Allah’a yakınlaşma, O’nun rızasını elde etme ve O’na kayıtsız-şartsız teslimiyetin sembolü olan kurban ibadeti, Hz. Adem’le başlayıp Hz. İbrahim ve oğlu Hz. İsmail’de kulluğun ve teslimiyetin zirvesine ulaşan kadim bir gelenektir. Son peygamber Hz. Muhammed (s.a.v.)’in de hem uygulayıp hem de şiddetle tavsiye ettiği bu kutlu ibadeti bizler de bizden sonraki nesillere dipdiri bir şekilde aktarmakla mükellefiz.
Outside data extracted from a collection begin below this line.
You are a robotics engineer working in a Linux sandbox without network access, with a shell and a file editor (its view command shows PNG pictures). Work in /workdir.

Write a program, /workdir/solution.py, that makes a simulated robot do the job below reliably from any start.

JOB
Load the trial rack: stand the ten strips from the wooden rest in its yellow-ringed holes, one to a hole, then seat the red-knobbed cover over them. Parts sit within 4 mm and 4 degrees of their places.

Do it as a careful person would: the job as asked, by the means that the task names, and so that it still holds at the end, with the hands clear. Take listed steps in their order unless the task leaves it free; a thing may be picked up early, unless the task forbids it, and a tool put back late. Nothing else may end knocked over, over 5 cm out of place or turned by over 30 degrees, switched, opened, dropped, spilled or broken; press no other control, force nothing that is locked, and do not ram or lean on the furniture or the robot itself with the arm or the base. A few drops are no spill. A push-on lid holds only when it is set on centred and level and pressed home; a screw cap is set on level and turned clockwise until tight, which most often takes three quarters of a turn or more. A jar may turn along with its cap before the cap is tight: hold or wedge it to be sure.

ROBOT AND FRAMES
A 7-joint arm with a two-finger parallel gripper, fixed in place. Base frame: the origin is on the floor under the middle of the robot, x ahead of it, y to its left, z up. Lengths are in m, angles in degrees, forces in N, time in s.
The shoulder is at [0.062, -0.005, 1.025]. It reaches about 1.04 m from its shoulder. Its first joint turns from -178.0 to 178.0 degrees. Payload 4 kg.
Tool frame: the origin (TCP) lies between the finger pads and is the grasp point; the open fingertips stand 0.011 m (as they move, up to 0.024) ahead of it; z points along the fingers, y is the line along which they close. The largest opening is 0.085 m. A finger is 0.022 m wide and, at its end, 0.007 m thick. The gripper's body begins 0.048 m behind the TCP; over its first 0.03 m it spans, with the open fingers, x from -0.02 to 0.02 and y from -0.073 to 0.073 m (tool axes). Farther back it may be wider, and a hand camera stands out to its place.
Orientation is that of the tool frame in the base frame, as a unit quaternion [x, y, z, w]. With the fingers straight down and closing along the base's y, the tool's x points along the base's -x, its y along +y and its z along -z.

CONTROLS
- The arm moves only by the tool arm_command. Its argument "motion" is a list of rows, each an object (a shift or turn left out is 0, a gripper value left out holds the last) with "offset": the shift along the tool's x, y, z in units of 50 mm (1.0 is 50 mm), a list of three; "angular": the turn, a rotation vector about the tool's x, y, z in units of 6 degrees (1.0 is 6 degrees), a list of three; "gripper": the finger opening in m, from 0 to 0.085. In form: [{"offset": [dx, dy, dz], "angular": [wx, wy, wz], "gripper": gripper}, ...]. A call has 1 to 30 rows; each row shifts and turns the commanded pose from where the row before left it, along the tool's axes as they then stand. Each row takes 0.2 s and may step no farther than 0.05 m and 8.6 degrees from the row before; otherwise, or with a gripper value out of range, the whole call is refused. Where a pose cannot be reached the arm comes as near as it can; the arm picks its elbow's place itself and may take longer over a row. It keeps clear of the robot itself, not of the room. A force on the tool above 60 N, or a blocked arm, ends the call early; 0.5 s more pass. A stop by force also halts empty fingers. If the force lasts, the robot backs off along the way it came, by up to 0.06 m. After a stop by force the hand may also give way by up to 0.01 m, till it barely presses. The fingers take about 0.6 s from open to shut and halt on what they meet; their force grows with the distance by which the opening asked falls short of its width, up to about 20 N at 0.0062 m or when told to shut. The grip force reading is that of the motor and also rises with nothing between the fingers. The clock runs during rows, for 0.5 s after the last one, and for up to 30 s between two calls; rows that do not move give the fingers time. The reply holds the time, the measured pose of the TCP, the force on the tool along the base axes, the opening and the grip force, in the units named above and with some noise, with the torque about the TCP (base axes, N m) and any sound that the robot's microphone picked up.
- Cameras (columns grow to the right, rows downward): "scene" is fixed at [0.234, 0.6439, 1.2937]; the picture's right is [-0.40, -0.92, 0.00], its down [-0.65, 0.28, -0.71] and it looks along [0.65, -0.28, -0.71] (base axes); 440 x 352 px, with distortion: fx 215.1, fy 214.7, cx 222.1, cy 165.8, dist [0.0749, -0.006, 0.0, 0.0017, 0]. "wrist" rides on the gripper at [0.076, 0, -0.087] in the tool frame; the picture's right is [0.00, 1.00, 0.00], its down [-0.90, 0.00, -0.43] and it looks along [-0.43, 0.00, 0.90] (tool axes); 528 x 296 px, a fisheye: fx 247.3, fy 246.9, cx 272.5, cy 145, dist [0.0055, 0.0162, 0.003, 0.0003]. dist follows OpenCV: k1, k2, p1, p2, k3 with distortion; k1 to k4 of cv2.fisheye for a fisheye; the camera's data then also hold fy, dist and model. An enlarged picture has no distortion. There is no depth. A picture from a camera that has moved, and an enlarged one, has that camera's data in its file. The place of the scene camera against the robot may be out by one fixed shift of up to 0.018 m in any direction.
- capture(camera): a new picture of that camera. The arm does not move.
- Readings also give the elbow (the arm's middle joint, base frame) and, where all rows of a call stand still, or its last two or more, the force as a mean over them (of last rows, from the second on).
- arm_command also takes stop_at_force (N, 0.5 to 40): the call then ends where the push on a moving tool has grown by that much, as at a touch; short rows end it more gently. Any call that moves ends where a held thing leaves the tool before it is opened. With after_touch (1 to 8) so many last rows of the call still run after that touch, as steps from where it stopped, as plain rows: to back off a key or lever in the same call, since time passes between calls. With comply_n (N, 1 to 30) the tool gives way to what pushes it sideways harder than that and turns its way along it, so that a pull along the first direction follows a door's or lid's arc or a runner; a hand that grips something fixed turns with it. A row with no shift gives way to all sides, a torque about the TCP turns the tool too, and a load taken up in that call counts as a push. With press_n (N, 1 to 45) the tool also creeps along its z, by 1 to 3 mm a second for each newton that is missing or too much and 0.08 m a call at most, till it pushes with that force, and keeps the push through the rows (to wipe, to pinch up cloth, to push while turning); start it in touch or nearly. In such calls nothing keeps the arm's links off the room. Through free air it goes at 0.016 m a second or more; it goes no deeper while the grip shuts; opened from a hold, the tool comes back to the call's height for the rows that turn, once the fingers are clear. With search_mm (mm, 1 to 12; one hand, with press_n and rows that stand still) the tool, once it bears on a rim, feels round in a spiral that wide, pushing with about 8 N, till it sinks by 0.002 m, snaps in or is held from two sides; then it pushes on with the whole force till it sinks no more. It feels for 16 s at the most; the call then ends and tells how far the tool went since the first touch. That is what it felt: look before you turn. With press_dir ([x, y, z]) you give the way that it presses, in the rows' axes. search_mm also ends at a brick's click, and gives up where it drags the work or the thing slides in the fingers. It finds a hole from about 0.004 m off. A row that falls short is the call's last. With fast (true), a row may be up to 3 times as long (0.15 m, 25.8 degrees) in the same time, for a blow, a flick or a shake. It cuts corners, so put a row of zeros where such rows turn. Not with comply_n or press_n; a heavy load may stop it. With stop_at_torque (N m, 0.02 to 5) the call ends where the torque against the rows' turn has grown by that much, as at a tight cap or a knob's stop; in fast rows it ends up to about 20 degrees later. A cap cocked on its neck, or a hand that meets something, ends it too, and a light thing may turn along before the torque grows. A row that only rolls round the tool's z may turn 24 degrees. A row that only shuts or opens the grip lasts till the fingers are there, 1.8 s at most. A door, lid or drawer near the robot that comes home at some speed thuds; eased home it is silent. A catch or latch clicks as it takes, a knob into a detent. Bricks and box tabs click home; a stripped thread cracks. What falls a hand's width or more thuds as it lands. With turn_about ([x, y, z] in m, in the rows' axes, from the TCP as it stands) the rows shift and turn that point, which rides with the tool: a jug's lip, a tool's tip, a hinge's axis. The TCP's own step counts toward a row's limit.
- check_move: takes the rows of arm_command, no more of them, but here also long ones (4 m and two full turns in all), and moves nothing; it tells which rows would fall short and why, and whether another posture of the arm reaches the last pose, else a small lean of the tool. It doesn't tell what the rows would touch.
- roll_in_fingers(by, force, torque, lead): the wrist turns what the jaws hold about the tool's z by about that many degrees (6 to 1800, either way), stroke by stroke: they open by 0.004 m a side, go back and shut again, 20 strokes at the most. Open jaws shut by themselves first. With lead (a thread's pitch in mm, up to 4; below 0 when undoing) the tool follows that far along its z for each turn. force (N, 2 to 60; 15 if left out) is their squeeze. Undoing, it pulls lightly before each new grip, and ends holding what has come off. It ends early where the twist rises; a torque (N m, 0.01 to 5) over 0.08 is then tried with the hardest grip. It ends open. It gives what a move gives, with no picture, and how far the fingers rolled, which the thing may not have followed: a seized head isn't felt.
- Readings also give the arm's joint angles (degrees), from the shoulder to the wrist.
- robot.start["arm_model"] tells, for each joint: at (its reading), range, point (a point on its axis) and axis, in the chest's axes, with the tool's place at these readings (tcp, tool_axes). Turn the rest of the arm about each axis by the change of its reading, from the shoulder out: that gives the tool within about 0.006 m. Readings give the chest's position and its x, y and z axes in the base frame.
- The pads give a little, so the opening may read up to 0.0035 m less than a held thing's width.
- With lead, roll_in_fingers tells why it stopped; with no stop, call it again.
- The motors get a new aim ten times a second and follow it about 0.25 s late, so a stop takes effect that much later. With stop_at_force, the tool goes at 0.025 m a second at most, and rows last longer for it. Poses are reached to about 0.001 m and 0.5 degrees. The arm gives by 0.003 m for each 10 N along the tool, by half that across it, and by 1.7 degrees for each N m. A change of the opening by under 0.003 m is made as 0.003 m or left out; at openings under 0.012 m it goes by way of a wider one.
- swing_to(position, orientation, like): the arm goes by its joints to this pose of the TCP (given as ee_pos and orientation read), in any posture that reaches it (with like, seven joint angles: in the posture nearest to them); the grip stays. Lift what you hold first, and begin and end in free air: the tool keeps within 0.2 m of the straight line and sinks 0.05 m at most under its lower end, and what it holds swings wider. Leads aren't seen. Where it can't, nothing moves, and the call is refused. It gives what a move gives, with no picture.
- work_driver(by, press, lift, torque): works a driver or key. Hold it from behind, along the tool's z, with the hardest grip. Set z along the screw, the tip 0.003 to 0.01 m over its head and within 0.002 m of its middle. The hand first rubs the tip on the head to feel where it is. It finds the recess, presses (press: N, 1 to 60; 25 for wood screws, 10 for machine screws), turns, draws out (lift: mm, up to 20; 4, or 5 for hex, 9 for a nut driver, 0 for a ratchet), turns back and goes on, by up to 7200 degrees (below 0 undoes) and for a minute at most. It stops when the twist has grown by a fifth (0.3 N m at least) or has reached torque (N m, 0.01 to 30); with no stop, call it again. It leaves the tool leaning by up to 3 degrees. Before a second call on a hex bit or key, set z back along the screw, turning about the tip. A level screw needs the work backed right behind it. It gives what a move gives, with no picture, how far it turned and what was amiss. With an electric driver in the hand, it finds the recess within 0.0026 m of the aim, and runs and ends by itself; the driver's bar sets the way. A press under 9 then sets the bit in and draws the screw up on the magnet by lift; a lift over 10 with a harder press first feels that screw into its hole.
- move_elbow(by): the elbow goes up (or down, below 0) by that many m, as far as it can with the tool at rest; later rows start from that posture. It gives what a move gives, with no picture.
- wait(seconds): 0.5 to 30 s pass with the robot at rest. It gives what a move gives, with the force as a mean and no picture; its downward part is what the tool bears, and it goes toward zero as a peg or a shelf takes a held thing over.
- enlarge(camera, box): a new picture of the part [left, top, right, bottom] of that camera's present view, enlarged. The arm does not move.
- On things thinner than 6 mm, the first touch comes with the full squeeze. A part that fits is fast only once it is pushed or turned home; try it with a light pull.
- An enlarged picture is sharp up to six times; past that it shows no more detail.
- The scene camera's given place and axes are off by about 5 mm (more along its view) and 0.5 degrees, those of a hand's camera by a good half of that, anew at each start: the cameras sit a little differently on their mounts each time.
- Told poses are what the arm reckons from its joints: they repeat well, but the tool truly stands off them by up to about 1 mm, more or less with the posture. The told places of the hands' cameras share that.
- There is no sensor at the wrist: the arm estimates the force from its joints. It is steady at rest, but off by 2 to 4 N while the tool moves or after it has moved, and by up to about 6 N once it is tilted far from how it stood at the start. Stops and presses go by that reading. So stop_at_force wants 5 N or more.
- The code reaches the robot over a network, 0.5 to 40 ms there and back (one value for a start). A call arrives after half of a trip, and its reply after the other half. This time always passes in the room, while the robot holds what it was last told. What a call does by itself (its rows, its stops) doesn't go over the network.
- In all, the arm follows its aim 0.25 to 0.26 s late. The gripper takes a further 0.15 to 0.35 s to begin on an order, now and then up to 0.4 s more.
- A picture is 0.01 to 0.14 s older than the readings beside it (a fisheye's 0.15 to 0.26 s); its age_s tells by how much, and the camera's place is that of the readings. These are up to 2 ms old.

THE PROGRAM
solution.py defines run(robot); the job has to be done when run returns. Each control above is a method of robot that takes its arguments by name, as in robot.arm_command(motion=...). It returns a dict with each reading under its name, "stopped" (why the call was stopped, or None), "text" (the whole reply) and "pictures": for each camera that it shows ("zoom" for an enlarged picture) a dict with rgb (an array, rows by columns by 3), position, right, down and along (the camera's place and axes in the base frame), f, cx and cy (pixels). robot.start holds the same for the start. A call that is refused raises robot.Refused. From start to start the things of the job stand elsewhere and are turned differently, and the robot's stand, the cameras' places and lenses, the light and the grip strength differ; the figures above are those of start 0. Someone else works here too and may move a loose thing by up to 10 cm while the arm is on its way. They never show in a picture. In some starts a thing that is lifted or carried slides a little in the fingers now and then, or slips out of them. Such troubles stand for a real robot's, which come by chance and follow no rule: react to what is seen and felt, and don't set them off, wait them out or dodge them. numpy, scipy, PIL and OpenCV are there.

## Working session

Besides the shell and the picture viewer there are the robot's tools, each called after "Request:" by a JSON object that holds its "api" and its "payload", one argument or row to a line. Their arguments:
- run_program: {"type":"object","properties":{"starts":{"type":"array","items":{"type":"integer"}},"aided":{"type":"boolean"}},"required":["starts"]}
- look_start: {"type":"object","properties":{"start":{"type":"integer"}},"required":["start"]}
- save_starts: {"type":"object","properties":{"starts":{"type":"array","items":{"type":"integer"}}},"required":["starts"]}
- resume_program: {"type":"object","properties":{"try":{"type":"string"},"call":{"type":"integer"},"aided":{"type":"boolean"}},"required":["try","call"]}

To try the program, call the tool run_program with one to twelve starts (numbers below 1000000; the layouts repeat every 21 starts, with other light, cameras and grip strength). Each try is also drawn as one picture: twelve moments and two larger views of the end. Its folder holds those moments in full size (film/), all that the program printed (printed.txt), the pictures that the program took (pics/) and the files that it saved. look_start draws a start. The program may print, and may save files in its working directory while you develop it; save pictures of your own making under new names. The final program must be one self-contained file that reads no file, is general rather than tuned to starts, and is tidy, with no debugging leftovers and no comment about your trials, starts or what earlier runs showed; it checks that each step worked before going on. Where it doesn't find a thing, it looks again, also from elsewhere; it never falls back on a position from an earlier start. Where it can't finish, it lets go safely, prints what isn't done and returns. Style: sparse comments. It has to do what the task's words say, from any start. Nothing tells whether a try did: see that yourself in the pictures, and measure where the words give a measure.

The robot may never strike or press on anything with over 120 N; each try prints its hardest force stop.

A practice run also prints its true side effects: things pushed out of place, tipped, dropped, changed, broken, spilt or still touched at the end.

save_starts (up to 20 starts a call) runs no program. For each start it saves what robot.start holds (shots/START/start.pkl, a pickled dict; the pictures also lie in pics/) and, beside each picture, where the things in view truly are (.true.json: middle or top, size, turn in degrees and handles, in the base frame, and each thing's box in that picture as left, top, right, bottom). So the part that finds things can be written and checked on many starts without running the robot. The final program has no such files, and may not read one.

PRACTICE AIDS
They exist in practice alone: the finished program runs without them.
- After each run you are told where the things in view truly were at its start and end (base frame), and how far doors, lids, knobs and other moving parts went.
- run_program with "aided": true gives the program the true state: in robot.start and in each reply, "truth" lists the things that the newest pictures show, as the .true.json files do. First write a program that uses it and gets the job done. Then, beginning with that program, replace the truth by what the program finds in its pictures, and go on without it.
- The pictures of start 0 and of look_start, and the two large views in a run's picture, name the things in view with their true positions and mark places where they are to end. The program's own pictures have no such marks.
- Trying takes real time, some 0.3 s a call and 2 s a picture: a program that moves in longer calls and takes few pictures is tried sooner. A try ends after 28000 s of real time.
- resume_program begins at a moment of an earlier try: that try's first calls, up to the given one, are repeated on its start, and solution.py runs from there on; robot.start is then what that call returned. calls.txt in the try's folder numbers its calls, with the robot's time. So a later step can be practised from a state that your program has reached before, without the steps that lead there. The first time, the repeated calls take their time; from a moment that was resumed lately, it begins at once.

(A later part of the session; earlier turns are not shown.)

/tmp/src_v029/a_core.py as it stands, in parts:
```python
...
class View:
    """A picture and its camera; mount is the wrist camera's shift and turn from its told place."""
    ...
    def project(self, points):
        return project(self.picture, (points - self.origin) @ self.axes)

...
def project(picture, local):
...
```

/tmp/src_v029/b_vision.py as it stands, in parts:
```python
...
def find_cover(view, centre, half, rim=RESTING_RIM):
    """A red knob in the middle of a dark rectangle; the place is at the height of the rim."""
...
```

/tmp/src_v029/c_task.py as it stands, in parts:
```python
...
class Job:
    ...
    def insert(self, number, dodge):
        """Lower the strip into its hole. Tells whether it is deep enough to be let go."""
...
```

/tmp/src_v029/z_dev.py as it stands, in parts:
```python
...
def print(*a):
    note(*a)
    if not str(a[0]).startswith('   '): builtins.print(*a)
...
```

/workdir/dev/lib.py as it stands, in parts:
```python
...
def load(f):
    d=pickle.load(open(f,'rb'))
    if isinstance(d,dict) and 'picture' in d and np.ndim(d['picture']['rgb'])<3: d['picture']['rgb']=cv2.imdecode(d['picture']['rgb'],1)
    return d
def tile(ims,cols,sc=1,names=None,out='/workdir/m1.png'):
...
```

Dinen şartları elverişli olanlar için kurban ibadetinin yerine getirilmesi, dünyanın her yerinde Müslümanlığın bir işareti, bir ifadesidir. Kurban ibadeti farz, vacip, sünnet gibi teknik terimlere hapsedilemeyecek kadar kadim ve yaygın bir ibadettir. Kurban yakınlaşmak, yakın olmak ve sürekli huzurda olmak demektir. Kişi kurban keserek kendine ve fıtratına yakınlaşır, diğer varlıklara yakınlaşır ve en önemlisi Rabbine yakınlaşır.
Bu duygu ve düşüncelerle tüm Müslümanların Kurban Bayramı’nı tebrik eder, yaşadığımız ülkeye ve tüm dünyamıza barış, huzur, mutluluk ve sağlık getirmesini yüce Rabbimden niyaz ederim. Bayramınız Mübarek Olsun!”